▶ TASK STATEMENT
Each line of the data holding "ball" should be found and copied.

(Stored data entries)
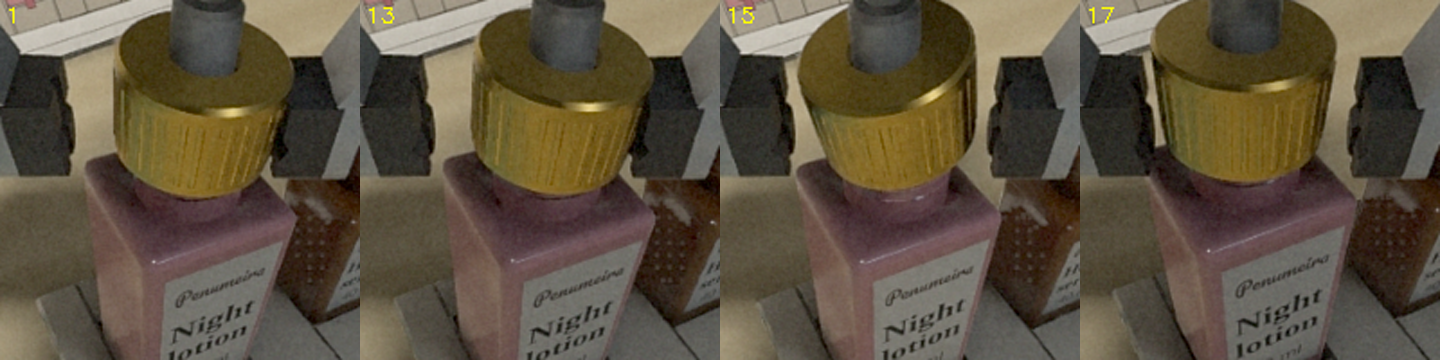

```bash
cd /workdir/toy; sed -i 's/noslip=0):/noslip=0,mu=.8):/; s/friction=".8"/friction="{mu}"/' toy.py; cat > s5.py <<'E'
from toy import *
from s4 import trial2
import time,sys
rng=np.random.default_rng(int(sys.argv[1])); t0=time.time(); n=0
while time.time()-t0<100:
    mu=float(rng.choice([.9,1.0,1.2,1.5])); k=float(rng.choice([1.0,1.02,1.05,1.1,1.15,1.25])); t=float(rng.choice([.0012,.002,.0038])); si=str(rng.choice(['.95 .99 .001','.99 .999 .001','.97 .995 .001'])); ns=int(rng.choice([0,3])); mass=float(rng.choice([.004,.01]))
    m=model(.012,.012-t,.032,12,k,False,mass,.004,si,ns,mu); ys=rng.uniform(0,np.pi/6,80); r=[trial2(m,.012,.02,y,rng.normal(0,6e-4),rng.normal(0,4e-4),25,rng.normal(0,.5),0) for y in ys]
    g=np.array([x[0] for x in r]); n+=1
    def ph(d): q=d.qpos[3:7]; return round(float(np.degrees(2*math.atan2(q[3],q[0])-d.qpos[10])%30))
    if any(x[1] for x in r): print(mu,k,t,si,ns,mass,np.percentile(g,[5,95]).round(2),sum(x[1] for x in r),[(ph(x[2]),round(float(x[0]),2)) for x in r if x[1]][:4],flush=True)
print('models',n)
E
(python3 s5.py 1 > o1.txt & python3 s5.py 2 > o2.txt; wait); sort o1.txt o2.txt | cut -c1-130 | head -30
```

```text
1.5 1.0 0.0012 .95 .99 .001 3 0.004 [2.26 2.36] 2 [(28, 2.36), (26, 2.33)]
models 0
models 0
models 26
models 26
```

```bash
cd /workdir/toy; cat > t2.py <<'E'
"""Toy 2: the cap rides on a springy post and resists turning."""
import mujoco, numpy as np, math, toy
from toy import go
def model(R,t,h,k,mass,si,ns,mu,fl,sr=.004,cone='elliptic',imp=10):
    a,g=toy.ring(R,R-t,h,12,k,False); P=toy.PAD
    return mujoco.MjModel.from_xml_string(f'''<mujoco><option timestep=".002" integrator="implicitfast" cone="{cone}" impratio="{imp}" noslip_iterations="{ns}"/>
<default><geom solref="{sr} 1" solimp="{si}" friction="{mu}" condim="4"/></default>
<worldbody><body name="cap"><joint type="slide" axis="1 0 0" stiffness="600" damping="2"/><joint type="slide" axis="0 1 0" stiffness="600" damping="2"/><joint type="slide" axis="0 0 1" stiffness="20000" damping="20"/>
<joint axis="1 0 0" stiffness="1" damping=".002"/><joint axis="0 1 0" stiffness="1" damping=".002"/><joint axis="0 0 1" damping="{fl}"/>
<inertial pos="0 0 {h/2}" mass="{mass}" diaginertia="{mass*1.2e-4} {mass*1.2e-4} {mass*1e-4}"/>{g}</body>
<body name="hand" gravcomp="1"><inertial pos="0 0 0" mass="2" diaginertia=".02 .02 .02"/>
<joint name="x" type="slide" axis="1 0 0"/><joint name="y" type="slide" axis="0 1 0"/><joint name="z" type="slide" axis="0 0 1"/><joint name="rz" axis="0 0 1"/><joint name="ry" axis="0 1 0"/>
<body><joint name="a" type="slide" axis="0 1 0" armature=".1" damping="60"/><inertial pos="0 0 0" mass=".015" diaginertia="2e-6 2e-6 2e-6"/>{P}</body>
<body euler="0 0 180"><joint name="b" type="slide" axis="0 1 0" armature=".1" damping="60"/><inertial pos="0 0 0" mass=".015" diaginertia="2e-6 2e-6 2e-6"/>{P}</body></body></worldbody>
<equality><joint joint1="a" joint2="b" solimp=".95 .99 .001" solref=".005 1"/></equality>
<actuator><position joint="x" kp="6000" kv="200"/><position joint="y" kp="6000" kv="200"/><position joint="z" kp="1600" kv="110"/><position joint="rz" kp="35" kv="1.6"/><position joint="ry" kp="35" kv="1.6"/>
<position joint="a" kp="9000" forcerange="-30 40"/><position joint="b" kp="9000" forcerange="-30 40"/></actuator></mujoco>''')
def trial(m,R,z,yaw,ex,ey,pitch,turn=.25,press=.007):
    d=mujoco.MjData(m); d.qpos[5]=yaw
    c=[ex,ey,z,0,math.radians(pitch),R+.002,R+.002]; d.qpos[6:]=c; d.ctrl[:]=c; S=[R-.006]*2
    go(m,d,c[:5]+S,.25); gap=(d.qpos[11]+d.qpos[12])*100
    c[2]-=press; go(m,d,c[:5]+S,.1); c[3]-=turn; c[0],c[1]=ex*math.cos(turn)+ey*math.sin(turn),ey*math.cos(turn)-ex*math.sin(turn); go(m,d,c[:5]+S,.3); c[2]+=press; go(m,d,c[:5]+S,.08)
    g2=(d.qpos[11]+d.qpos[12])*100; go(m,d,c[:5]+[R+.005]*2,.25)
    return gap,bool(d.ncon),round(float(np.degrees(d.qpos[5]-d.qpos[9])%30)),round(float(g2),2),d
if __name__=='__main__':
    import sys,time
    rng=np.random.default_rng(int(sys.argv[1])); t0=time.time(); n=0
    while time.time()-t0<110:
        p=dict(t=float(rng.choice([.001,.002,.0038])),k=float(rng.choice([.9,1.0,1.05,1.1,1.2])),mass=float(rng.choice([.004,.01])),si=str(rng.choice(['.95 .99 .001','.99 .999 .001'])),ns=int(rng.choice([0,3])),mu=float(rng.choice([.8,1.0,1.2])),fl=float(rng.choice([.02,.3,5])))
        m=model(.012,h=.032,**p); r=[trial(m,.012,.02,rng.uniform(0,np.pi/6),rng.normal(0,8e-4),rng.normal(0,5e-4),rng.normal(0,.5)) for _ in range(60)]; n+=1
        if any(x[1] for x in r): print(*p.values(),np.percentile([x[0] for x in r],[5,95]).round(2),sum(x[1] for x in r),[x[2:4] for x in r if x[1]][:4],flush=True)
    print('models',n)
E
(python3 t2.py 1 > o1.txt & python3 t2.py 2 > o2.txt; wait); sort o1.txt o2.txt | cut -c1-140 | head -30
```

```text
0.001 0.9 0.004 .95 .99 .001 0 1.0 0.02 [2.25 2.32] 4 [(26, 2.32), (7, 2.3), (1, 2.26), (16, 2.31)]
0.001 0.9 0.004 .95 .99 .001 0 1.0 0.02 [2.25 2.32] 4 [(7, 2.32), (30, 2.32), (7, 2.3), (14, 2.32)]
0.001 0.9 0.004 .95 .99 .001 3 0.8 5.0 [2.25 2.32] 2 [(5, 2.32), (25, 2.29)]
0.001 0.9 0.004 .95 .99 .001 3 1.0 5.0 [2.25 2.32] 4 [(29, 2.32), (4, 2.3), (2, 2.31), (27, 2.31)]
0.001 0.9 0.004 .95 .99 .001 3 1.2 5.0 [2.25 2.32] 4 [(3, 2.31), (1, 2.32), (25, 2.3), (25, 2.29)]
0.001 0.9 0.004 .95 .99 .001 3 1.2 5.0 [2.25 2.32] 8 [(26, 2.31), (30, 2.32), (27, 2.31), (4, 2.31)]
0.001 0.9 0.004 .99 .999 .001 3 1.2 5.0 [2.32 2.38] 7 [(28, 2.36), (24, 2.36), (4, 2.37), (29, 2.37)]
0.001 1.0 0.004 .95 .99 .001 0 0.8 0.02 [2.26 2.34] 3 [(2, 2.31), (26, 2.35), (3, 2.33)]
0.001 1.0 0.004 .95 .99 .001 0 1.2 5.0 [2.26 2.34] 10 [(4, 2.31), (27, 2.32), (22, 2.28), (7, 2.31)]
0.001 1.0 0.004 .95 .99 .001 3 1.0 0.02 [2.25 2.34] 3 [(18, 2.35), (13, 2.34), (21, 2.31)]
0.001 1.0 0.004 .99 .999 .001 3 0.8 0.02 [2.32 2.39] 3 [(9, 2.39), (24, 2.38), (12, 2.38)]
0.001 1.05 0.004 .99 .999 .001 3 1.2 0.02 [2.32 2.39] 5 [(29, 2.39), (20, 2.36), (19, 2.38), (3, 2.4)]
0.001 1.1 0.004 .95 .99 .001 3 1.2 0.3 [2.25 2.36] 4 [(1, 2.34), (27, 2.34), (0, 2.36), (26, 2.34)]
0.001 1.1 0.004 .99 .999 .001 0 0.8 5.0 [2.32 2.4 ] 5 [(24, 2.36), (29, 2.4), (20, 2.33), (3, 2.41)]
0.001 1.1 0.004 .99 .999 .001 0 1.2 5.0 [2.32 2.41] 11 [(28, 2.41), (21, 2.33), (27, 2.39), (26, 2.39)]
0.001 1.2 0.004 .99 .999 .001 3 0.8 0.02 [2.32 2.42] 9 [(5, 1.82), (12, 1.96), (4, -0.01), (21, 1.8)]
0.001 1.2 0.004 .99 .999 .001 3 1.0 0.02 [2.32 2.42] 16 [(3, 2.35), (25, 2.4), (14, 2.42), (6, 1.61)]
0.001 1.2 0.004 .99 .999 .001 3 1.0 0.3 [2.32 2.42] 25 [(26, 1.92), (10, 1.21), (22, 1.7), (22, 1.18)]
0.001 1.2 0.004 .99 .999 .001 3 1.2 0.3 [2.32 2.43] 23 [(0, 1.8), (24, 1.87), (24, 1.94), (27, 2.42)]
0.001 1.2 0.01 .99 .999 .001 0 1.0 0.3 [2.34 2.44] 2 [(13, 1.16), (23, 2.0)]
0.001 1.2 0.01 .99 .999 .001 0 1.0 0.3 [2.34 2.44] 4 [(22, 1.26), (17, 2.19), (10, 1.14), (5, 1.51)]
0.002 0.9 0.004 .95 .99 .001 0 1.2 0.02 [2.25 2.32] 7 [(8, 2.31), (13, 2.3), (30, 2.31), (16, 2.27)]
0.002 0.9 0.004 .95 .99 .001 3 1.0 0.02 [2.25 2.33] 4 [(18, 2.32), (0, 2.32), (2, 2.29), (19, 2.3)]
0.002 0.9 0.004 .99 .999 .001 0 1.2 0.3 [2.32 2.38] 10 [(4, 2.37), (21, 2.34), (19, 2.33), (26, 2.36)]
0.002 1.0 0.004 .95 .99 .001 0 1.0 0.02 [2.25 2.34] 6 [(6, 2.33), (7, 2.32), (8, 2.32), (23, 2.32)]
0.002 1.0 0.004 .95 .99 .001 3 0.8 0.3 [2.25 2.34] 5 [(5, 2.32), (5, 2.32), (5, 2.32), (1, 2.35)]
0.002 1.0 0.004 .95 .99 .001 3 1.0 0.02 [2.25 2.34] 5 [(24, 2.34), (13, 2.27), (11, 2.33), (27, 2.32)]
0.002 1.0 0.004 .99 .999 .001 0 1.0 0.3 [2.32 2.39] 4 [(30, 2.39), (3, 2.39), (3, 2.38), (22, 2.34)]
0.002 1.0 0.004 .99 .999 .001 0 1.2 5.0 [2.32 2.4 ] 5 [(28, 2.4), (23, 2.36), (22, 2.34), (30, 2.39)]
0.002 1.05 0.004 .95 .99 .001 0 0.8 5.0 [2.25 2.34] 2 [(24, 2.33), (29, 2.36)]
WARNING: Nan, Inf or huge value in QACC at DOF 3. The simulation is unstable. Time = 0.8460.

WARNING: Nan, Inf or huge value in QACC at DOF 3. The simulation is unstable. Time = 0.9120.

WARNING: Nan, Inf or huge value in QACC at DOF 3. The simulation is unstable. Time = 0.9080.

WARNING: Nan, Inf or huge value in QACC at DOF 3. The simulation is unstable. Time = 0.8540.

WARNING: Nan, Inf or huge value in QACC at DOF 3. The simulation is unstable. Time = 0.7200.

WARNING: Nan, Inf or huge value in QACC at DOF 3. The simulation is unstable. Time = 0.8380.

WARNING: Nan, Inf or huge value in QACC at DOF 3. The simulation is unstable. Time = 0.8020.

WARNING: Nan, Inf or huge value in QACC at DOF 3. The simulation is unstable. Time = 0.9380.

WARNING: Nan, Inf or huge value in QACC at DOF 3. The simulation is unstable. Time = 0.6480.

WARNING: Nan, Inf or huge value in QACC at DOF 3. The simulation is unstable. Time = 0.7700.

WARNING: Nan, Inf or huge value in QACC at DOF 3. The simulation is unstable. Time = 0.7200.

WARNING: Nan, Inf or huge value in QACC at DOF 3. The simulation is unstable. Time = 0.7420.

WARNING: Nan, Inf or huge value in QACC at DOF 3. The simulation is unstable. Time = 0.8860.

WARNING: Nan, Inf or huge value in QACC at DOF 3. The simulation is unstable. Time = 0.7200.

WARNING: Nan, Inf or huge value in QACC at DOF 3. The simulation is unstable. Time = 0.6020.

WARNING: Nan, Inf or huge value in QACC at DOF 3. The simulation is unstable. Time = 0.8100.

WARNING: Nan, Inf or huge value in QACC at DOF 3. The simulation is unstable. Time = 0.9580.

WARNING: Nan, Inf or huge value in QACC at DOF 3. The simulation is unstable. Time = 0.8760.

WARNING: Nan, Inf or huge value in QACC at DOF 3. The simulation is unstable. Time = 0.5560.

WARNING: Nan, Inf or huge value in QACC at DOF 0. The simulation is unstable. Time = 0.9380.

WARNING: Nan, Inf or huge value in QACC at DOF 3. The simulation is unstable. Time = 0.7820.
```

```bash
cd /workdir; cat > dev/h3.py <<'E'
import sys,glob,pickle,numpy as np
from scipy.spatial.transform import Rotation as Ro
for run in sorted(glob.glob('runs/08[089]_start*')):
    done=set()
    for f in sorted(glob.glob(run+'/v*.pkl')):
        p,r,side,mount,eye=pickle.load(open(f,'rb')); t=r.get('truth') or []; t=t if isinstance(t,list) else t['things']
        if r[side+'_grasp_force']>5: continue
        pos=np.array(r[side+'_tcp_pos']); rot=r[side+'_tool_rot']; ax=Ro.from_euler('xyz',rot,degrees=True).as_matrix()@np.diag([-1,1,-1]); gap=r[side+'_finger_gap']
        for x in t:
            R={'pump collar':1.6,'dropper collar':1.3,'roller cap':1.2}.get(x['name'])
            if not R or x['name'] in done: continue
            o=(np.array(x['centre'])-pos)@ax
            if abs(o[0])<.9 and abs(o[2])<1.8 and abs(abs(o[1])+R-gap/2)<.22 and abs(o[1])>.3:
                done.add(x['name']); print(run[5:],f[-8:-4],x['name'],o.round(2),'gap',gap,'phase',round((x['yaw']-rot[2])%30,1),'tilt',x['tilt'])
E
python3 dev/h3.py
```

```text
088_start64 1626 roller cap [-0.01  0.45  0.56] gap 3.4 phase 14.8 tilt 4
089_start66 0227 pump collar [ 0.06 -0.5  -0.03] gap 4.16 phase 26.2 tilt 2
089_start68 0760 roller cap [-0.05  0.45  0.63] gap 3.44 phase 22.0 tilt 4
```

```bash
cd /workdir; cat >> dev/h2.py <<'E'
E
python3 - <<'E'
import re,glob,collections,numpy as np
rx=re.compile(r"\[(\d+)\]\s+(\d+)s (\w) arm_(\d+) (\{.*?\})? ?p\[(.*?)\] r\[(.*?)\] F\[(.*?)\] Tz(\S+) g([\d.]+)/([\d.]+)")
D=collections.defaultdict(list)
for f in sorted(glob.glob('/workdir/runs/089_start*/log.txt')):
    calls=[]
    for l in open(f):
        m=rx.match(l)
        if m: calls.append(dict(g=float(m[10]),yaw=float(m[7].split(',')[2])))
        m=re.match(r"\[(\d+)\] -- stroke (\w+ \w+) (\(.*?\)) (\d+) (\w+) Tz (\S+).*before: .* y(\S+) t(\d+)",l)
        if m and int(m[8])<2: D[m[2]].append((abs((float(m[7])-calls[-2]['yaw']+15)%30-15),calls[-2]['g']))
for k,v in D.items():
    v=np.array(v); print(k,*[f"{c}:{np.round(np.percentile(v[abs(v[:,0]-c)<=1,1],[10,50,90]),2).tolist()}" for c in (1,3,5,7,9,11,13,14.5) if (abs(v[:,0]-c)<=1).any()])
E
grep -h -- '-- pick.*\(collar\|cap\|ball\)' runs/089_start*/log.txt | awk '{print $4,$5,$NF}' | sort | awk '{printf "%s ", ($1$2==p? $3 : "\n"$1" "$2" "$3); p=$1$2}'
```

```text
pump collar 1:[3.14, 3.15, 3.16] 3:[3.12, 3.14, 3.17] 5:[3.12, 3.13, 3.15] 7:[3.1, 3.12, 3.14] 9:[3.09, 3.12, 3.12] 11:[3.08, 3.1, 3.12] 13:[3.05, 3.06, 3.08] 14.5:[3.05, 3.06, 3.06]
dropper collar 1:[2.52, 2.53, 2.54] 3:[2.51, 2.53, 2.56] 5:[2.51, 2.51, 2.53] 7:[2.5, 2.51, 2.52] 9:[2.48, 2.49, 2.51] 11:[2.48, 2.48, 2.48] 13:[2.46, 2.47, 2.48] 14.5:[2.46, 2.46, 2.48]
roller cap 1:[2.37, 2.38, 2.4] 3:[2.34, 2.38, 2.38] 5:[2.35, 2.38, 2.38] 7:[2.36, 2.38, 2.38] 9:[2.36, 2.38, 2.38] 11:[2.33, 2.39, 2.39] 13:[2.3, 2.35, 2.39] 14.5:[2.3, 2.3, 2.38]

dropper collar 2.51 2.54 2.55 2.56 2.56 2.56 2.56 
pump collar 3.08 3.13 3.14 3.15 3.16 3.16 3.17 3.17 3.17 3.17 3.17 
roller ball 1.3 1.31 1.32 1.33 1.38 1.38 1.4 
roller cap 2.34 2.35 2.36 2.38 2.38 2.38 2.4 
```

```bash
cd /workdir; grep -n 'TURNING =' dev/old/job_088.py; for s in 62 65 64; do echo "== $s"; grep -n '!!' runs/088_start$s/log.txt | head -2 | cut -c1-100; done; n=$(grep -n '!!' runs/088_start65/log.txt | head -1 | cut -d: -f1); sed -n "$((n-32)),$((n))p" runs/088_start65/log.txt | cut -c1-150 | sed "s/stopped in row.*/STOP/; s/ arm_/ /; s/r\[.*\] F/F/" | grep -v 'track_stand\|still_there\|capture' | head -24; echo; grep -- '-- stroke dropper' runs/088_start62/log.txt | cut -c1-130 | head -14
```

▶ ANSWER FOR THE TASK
grep -h -- '-- pick.*\(collar\|cap\|ball\)' runs/089_start*/log.txt | awk '{print $4,$5,$NF}' | sort | awk '{printf "%s ", ($1$2==p? $3 : "\n"$1" "$2" "$3); p=$1$2}'
roller ball 1.3 1.31 1.32 1.33 1.38 1.38 1.4 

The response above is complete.